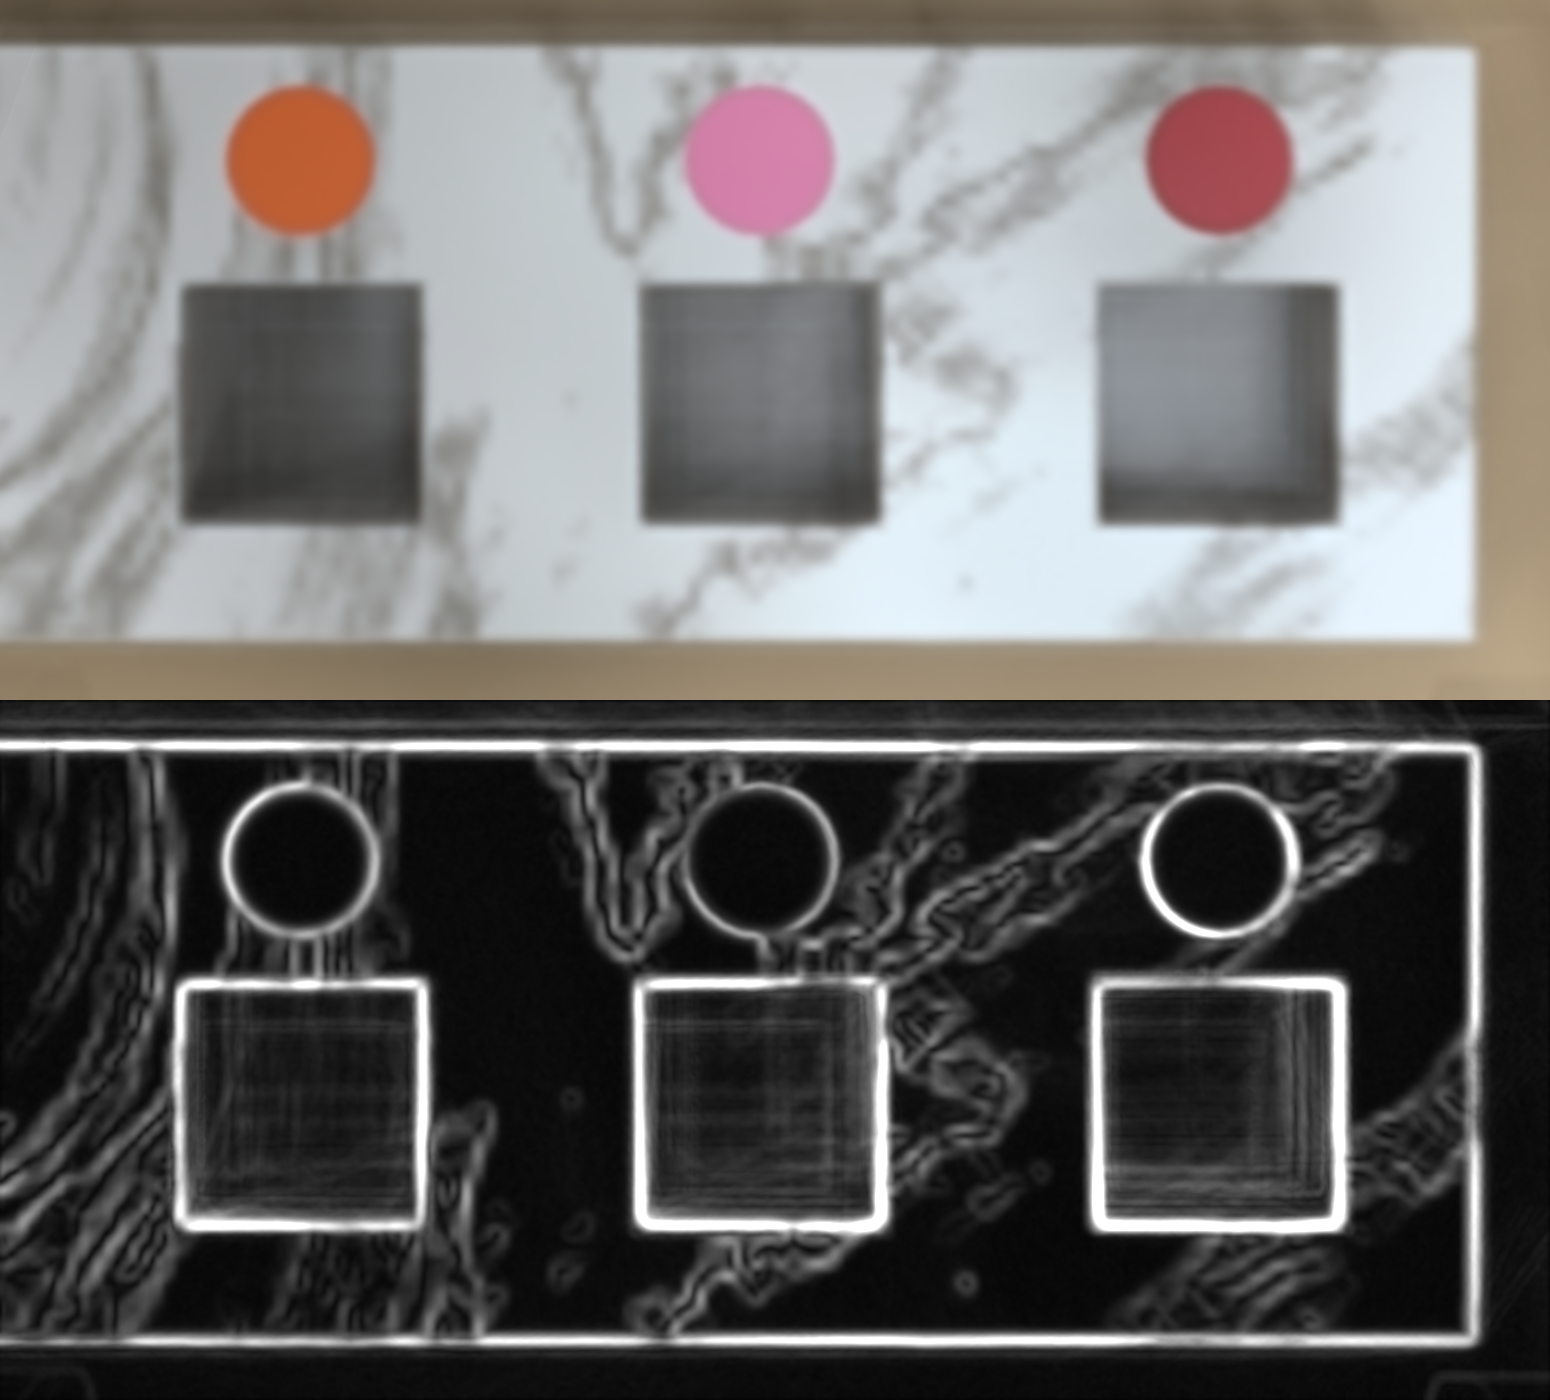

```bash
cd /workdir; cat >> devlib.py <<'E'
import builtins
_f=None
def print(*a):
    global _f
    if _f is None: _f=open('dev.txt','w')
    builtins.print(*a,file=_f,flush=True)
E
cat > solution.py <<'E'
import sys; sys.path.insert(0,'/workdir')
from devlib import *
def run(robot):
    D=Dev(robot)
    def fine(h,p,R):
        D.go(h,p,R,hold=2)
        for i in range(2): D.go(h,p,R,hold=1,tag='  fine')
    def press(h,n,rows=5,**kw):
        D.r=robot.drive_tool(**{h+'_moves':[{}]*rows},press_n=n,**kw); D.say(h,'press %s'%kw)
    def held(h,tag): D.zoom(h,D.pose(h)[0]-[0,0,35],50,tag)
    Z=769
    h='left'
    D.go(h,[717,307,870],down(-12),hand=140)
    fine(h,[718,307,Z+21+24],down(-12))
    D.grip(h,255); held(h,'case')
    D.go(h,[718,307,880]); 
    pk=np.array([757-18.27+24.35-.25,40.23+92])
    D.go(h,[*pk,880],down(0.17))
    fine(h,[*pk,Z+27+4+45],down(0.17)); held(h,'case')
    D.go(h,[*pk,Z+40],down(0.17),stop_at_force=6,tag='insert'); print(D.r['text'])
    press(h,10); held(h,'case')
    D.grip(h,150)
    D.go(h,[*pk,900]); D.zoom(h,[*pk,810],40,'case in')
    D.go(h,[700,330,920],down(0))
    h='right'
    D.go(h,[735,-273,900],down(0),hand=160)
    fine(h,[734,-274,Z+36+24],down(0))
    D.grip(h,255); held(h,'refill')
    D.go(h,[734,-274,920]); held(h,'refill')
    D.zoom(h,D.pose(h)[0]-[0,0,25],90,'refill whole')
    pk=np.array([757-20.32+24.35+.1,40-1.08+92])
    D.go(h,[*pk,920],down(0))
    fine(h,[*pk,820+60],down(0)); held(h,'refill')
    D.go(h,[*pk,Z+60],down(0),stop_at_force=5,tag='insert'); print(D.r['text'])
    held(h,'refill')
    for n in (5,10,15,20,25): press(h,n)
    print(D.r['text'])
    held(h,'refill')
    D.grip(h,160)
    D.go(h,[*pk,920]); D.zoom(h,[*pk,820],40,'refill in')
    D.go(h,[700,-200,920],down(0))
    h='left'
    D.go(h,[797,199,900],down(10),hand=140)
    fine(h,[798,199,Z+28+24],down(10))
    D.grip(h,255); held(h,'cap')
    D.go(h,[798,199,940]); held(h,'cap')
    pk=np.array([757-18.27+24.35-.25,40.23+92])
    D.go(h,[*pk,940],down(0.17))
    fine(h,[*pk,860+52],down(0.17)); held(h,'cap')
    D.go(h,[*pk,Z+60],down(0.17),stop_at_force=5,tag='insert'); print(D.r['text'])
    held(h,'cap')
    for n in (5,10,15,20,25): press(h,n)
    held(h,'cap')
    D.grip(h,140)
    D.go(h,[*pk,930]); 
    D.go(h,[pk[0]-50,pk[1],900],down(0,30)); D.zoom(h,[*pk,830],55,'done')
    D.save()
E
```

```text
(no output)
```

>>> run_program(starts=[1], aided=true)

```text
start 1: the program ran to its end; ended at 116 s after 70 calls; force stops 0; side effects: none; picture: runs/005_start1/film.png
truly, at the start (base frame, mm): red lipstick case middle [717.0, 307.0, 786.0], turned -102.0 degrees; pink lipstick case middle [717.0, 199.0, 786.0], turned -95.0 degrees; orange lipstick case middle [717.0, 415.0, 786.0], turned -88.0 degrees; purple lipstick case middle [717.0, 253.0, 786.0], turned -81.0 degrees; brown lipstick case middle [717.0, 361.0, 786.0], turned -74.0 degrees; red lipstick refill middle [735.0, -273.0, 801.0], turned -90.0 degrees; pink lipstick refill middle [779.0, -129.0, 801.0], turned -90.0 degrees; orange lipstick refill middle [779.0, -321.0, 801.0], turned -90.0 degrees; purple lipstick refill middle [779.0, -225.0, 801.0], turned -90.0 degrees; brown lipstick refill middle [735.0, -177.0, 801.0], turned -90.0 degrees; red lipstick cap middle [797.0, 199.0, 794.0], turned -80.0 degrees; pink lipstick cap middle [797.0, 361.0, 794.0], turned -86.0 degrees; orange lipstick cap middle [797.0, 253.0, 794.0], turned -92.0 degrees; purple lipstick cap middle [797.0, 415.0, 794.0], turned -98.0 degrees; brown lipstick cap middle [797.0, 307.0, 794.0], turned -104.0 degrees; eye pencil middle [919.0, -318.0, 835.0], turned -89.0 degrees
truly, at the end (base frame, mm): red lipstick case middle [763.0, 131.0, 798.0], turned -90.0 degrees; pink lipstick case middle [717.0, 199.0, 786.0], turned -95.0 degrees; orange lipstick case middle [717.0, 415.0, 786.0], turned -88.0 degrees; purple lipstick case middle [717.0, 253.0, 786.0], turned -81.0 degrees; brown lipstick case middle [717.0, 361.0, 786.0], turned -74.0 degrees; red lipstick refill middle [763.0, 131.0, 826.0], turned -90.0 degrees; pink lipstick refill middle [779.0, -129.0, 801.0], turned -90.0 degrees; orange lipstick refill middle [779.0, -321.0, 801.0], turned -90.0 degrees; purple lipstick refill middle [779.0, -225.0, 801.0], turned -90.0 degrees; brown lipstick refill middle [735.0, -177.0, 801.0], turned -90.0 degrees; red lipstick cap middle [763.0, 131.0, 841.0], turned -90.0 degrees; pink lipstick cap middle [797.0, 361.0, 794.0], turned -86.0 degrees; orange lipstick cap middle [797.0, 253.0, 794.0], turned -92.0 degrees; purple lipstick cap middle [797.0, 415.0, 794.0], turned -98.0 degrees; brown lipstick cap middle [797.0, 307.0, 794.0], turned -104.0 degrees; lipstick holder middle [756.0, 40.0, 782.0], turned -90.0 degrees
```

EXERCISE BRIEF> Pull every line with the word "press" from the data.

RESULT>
    def press(h,n,rows=5,**kw):
        D.r=robot.drive_tool(**{h+'_moves':[{}]*rows},press_n=n,**kw); D.say(h,'press %s'%kw)
    press(h,10); held(h,'case')
    for n in (5,10,15,20,25): press(h,n)
    for n in (5,10,15,20,25): press(h,n)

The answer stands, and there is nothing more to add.